Eppure la tecnologia è in pieno movimento. Alla Arioli di Como, meccanotessile, hanno appena presentato la prima macchina per la deposizione al plasma a ciclo continuo sui tessuti. A temperatura ambiente il sistema,sviluppato con l’Università di Milano e la Stazione sperimentale per la Seta, "lima" le superfici dei tessuti e inserisce, via gas ionizzati, atomi, molecole, o film polimerici. «Con la deposizione al plasma – spiega Nicoletta Di Vietro della Plasma Solutions, una spinoff dell’università di Bari – l’inserimento di prodotti chimici può essere minimo e mirato».Anche se passare dalle macchine da laboratorio al ciclo continuo industriale non è uno scherzo.
Una strada alternativa è il sol-gel, una tecnica chimica che consente di produrre, in soluzioni acquose o di alcol, nanostrutture di ossidi metallici, come il nanotitanio, già utilizzato per tende a rivestimenti fotocatalitici (capaci di uccidere batteri o degradare inquinanti con la luce so-lare). «Dentro i nano-reticoli possiamo ospitare varie molecole – spiega Lorenza Draghi di Nanosurfaces, spinoff del Politecnico di Milano – dai profumi a rilascio controllato, a pigmenti che cambiano colore alla luce.
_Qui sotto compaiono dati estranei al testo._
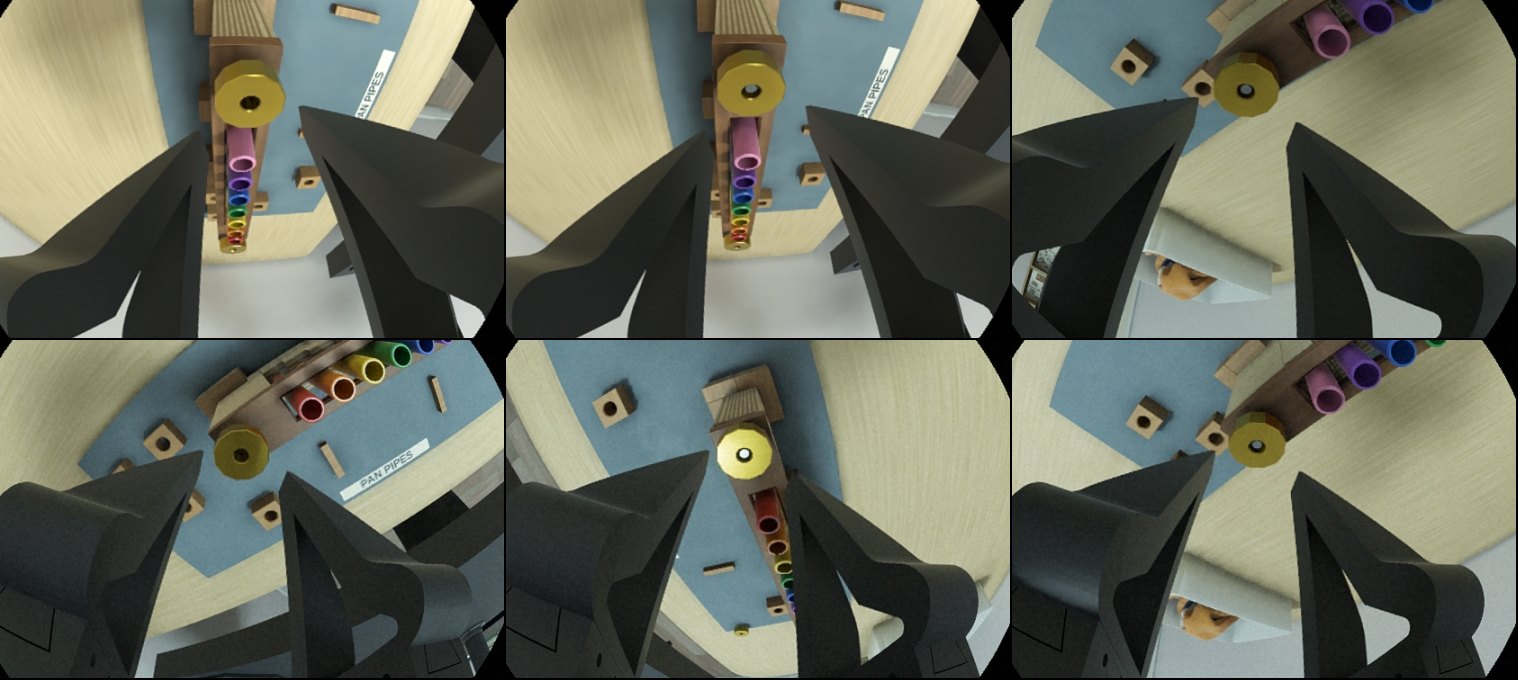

Il tutto via semplice immersione, e normali macchine di finissaggio. Ma il difficile è la chimica retrostante ». Basta poco, con i sol gel, per ottenere una lana anti-infeltrente, ma con «effetto cartone».
E infine gli enzimi, ovvero i catalizzatori biologici prodotti da micro- organismi più o meno ingegnerizzati. «Alcuni, come l’amilasi, si usano da secoli per togliere l’amido dalle fibre di cotone – spiega Gianfranco Peluso del Cnr di Napoli – altri, come la proteasi, attaccano le micro-scaglie che rivestono le fibre di lana, e le rendono più morbide, ma anche più fragili. Per questo stiamo lavorando su tecniche ibride, in cui la proteasi distrugge e le transglutaminasi contemporaneamente riparano le fibre». « come passarle alla carta vetrata, per toglierne le asperità. Sono trattamenti noti ma delicatissimi – osserva Zegna – gli enzimi agiscono sotto azione meccanica e di temperatura. Basta una piccola variazione e cambia tutto. E anche sulla deposizione al plasma ci stiamo interessando da vari anni». Ma Cucinelli aggiunge: «Non sono contro la ricerca, anzi. Ma vorrei che sviluppasse, anche con le nanotecnologie, coloranti più ecologici. Su questo sì che sono disposto a scommettere».